Abstinence has been a workable strategy for many people in AA for many years.  Why shouldn’t abstinence be a workable/helpful strategy for me, in dealing with my idolatry, another word for addiction?  Helpful for getting me out of the trap of addiction: A.K.A. the trap of proving myself worthy.  My idols really are less strong than they used to be, as folks have been praying, but I’m like an alcoholic down to six drinks a day, from twelve.  I’m sick of being on the pathway of worthiness-proving, and want to walk on the pathway of Jesus-worthiness.  Ahhh.

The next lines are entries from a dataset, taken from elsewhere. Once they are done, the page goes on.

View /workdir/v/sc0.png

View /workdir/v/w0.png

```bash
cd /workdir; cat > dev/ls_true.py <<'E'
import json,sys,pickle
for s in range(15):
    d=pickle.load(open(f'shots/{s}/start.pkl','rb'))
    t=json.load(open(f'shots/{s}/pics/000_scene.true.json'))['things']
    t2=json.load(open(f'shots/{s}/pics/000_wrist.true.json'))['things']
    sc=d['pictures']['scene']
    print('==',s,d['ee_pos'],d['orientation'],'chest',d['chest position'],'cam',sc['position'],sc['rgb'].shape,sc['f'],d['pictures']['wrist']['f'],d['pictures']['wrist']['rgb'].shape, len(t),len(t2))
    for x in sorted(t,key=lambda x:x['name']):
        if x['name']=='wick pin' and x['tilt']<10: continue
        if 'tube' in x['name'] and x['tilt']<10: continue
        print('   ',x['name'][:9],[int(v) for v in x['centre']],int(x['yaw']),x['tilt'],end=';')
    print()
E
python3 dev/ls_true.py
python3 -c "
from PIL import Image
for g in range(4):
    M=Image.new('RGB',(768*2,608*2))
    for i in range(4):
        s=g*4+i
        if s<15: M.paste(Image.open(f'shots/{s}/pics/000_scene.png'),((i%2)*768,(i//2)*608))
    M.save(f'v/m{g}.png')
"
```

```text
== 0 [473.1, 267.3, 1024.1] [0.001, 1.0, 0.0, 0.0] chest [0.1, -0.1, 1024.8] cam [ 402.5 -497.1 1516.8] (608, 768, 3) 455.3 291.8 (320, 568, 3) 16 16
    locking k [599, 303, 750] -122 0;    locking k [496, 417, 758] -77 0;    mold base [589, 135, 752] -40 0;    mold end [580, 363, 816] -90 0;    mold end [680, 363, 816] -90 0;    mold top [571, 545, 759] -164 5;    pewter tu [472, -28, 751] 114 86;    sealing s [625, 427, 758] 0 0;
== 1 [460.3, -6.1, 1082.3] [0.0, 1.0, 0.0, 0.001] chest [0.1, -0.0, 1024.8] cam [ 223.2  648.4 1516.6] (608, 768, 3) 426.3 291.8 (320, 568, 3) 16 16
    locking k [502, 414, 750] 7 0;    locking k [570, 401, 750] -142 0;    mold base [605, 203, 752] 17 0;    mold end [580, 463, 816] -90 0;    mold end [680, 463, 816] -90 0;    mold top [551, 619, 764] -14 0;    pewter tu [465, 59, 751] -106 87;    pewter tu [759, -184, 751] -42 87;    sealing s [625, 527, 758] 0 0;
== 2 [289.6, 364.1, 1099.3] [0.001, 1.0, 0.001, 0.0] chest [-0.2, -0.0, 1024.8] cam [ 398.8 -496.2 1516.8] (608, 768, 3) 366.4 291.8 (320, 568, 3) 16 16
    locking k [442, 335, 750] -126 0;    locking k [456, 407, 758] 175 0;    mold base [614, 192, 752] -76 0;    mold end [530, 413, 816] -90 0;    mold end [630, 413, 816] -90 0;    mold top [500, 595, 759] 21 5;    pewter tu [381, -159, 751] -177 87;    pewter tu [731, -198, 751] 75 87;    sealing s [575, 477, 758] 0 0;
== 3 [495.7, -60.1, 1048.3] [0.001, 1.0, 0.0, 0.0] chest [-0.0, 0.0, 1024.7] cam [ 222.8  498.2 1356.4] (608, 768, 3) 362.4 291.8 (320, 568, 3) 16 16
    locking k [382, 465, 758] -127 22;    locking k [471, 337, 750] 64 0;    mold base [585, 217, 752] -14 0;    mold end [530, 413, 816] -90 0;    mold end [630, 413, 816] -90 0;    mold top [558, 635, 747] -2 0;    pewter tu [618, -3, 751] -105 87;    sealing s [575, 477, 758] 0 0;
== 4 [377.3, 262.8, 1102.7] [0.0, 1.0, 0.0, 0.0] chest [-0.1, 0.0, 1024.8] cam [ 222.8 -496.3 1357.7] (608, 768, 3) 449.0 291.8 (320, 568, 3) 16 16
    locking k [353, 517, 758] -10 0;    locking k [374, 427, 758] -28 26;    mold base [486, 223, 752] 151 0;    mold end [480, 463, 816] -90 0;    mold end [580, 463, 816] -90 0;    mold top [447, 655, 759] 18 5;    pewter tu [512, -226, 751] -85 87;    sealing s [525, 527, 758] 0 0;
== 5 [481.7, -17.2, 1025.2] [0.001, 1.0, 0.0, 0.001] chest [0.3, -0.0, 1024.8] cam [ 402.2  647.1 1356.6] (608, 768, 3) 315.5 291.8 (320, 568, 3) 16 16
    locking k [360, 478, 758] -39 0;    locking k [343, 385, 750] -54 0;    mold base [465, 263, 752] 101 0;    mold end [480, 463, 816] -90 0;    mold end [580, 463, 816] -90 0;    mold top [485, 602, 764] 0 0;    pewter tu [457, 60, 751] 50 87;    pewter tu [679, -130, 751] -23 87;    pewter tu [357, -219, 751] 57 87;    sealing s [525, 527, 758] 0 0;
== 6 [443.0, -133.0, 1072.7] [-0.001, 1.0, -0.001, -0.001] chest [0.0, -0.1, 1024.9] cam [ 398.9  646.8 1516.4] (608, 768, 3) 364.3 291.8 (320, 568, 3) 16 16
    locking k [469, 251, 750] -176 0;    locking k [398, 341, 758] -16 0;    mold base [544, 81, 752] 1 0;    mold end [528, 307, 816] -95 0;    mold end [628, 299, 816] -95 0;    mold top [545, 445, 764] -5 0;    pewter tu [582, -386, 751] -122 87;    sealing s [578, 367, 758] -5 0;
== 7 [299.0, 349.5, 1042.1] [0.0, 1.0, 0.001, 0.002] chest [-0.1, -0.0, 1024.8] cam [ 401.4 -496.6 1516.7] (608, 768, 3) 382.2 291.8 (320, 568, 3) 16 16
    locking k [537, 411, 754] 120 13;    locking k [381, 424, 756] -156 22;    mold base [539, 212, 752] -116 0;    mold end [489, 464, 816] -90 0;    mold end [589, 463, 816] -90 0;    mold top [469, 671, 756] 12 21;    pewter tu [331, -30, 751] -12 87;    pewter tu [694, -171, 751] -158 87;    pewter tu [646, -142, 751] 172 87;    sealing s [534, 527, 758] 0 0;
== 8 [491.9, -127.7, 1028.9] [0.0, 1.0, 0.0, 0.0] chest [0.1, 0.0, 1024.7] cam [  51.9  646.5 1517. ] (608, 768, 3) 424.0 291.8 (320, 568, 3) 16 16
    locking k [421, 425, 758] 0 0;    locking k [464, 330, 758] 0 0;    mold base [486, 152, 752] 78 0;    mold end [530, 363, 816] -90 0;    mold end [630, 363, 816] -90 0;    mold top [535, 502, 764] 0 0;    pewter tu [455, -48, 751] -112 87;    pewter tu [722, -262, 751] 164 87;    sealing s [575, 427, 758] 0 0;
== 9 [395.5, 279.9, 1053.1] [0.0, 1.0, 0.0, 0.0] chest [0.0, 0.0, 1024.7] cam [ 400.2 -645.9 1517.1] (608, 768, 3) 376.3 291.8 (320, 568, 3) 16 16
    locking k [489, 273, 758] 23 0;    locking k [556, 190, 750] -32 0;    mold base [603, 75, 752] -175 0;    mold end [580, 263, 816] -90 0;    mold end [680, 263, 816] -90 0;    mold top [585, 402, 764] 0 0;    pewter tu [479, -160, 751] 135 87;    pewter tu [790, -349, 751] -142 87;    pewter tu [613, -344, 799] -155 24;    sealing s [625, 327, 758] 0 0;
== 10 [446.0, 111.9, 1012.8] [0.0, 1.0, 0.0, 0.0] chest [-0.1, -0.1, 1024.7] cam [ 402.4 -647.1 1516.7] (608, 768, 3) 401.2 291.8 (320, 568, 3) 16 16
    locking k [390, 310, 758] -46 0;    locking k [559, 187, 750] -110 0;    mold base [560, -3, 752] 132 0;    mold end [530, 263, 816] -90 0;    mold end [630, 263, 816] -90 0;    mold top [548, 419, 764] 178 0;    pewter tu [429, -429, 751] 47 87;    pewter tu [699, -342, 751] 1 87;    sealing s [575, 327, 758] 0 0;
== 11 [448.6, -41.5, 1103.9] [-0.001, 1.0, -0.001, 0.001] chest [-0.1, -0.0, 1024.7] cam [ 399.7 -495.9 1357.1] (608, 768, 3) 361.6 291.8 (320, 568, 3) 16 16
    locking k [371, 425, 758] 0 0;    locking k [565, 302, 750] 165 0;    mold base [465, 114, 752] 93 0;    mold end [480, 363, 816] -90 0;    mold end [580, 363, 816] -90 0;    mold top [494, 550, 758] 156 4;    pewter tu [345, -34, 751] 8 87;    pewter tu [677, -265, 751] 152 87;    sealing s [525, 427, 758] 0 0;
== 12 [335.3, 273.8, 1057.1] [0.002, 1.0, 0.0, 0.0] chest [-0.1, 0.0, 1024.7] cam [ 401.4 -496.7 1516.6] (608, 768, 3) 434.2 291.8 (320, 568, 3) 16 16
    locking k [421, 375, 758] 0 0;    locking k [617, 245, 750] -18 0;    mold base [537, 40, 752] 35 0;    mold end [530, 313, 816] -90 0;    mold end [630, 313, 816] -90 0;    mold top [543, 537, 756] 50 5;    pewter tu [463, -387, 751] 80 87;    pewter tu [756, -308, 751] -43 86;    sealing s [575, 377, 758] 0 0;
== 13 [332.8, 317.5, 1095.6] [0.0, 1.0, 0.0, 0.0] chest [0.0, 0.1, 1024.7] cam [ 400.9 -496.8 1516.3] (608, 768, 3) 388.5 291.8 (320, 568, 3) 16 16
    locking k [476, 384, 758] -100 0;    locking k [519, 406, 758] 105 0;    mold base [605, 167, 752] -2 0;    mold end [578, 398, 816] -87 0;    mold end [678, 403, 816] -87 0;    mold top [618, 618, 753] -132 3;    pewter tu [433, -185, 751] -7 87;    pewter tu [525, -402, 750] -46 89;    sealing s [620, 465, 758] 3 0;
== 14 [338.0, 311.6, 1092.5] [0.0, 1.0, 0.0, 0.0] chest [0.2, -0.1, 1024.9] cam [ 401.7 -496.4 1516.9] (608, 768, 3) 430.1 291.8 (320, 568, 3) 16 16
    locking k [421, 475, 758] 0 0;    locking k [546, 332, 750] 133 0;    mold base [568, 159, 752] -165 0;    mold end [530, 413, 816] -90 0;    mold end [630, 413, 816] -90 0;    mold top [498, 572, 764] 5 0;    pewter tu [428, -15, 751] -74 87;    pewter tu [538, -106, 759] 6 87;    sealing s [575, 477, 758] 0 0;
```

An addict to alcohol is weak as water, flowing down a hill, taking the path of least resistance.  Only the presumptuous/confident alcohol abuser feels like s/he can handle alcohol in moderation.  The recovering alcoholic, however, has come to realize he is powerless over his addiction.   Abstinence seems wise for the weak who know they are weak.  Abstinence is very humbling.  Too weak to drink alcohol.  Need to abstain.  The presumptuous imagine otherwise.

Two paths are before me: the pathway to worthiness-proving, and the pathway to Jesus.  The problem with the pathway to worthiness-proving is that it’s a horrible trap: the same things that give me life, also give me death, when things go south.  And death-avoidance is addictive, thereby weirding my life.  I am so much happier when I don’t obsess about death-avoidance, failure-avoidance.  I’m sick of that kind of lifestyle.  I feel too weak to place myself in harm’s way on the pathway to worthiness-proving.  While a strong person might not be devastated by death, a weak person, dysfunctional person, is so traumatized and re-traumatized by death, that he becomes obsessive about death-avoidance, and it ruins his life, ruins his health, undermines his relationship with Jesus, others and himself, as a control-freak perfectionis t.  He hates himself when he fails, and when you hate yourself, it’s impossible to love Jesus and others, to even care.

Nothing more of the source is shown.